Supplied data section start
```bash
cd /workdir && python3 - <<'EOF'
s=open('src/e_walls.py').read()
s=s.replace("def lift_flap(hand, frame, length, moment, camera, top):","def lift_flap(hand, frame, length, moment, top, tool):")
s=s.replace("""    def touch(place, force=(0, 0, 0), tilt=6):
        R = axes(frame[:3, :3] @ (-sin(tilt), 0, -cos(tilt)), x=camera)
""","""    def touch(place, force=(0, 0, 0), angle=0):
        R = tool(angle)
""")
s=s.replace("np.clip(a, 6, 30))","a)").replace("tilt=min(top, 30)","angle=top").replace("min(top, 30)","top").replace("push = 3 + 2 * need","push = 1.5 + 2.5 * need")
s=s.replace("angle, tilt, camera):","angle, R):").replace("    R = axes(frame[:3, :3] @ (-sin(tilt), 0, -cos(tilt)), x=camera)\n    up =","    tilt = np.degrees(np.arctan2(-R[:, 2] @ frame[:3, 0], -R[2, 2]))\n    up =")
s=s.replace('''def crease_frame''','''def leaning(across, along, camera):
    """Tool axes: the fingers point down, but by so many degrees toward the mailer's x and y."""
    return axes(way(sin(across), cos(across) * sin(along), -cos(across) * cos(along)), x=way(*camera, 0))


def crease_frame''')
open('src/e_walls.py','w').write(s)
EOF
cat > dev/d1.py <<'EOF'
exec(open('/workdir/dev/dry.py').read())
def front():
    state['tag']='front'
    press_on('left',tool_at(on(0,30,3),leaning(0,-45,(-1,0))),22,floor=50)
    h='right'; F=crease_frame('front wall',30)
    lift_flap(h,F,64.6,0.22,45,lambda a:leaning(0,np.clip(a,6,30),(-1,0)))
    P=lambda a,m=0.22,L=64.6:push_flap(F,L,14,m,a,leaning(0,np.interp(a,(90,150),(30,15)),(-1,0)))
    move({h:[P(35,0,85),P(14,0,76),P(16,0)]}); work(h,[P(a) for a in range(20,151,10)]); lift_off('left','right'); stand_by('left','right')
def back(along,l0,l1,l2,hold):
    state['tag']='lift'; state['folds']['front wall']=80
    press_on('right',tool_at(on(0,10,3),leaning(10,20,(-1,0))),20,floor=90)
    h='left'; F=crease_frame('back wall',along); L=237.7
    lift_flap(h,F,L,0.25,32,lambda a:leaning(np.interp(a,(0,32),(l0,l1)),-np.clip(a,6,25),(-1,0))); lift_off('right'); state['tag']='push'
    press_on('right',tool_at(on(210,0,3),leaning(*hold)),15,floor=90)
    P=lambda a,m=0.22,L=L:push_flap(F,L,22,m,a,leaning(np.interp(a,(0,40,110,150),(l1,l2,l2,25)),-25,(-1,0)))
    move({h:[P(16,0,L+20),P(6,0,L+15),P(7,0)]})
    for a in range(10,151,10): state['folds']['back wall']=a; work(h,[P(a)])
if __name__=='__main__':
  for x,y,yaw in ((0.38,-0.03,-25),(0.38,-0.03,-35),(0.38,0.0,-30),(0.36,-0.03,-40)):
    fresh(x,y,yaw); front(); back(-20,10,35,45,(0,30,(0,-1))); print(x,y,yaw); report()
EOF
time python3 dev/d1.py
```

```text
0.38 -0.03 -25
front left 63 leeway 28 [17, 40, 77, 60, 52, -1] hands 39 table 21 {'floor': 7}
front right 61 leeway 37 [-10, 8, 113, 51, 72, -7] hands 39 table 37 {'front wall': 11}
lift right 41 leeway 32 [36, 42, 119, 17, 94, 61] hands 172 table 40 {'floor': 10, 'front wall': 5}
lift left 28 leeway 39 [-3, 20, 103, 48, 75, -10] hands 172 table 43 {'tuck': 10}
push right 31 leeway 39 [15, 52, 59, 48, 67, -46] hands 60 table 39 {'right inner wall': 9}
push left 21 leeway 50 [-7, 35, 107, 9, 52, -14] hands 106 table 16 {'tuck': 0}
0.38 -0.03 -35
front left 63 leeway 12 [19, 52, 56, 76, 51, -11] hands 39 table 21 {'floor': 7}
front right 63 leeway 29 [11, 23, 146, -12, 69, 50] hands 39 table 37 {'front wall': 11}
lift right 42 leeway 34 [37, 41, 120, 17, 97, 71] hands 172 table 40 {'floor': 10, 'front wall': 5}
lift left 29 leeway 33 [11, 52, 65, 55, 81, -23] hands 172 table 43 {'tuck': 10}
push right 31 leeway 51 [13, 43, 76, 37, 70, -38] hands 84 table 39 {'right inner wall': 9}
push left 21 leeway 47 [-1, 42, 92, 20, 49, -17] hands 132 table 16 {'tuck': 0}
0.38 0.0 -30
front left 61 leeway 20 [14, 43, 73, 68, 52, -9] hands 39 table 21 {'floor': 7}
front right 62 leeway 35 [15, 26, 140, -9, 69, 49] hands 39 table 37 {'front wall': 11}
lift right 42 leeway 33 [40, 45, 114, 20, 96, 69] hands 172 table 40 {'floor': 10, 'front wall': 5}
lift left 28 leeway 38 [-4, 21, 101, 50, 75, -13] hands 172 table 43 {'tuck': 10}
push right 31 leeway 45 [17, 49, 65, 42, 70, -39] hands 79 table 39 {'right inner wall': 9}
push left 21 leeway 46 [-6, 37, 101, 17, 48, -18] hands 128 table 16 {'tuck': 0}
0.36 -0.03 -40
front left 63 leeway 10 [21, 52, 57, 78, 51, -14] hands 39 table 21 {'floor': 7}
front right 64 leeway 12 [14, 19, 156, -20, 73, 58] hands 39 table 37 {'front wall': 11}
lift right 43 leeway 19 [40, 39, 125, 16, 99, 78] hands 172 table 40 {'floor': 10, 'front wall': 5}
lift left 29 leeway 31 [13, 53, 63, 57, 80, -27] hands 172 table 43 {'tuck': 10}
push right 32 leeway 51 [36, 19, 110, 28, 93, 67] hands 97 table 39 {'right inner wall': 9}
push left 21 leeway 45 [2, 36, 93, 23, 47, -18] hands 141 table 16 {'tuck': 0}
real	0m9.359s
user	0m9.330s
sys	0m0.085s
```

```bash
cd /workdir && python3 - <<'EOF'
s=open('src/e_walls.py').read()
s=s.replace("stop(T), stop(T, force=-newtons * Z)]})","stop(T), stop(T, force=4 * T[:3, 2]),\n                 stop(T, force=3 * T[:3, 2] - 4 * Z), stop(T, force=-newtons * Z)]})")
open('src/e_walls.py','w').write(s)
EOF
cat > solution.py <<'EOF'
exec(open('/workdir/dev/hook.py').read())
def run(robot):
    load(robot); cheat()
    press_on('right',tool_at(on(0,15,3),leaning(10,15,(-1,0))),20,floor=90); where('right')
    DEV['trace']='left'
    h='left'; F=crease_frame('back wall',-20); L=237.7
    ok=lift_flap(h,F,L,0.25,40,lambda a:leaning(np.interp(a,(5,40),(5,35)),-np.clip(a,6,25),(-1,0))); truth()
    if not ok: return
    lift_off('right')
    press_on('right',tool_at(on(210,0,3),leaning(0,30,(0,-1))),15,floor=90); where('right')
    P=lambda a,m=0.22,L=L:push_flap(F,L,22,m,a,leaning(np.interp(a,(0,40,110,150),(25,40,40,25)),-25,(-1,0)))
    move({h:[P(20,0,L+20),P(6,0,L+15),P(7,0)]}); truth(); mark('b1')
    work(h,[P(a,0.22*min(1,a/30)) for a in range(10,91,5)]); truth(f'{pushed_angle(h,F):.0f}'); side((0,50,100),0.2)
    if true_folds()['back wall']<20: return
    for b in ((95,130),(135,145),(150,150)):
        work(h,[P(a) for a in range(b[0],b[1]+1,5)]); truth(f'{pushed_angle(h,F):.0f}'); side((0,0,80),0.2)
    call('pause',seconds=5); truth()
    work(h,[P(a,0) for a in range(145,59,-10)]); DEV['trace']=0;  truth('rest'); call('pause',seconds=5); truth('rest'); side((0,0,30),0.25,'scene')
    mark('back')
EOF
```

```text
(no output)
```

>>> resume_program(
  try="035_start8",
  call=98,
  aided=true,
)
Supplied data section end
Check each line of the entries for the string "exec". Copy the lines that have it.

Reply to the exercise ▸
exec(open('/workdir/dev/dry.py').read())
exec(open('/workdir/dev/hook.py').read())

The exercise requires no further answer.